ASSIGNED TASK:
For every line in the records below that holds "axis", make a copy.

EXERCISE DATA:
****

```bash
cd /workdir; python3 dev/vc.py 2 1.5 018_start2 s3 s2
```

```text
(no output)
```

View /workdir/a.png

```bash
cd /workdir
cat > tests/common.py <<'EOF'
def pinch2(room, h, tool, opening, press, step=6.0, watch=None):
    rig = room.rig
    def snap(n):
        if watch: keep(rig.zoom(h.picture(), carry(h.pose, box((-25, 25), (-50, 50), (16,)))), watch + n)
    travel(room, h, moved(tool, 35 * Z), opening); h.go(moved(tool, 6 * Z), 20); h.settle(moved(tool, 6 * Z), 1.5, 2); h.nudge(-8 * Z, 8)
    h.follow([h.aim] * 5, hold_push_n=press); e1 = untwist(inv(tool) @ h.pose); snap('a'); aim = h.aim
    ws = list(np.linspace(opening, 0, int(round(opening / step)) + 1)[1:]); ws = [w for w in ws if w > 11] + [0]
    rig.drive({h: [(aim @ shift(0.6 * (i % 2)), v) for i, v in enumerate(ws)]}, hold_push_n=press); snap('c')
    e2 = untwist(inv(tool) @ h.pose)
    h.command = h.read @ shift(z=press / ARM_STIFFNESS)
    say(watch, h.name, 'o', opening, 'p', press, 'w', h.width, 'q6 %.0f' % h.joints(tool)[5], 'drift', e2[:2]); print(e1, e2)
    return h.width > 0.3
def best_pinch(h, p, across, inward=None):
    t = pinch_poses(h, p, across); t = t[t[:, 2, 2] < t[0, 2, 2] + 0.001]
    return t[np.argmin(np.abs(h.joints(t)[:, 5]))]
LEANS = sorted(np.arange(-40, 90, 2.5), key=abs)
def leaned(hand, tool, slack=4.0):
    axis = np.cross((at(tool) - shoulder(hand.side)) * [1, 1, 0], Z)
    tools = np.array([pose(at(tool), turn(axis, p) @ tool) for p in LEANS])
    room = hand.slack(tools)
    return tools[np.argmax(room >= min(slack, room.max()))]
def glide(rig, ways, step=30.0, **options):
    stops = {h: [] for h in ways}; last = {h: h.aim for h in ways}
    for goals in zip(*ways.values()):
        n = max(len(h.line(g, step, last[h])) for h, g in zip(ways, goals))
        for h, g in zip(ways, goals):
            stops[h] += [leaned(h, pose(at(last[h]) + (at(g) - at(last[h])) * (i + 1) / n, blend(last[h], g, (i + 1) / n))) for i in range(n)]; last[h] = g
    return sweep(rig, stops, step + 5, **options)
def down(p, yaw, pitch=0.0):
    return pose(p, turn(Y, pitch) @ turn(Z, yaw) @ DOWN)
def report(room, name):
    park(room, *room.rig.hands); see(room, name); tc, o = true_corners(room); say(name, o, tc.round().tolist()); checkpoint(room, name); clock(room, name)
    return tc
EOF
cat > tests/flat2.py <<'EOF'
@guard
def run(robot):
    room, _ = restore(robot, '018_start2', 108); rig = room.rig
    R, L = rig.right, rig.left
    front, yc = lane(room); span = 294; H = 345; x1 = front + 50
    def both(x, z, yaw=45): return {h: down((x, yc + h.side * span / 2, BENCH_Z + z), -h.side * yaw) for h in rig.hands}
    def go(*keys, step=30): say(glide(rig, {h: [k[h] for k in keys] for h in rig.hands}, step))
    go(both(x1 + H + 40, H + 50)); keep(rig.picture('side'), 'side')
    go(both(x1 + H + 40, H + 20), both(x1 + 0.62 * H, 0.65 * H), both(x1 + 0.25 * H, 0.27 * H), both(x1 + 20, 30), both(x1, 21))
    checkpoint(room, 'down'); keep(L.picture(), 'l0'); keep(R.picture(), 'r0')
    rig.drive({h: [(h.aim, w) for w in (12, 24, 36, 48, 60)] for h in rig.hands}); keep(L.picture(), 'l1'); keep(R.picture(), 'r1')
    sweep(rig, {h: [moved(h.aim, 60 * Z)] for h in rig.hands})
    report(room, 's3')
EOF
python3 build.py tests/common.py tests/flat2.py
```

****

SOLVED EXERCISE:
    axis = np.cross((at(tool) - shoulder(hand.side)) * [1, 1, 0], Z)
    tools = np.array([pose(at(tool), turn(axis, p) @ tool) for p in LEANS])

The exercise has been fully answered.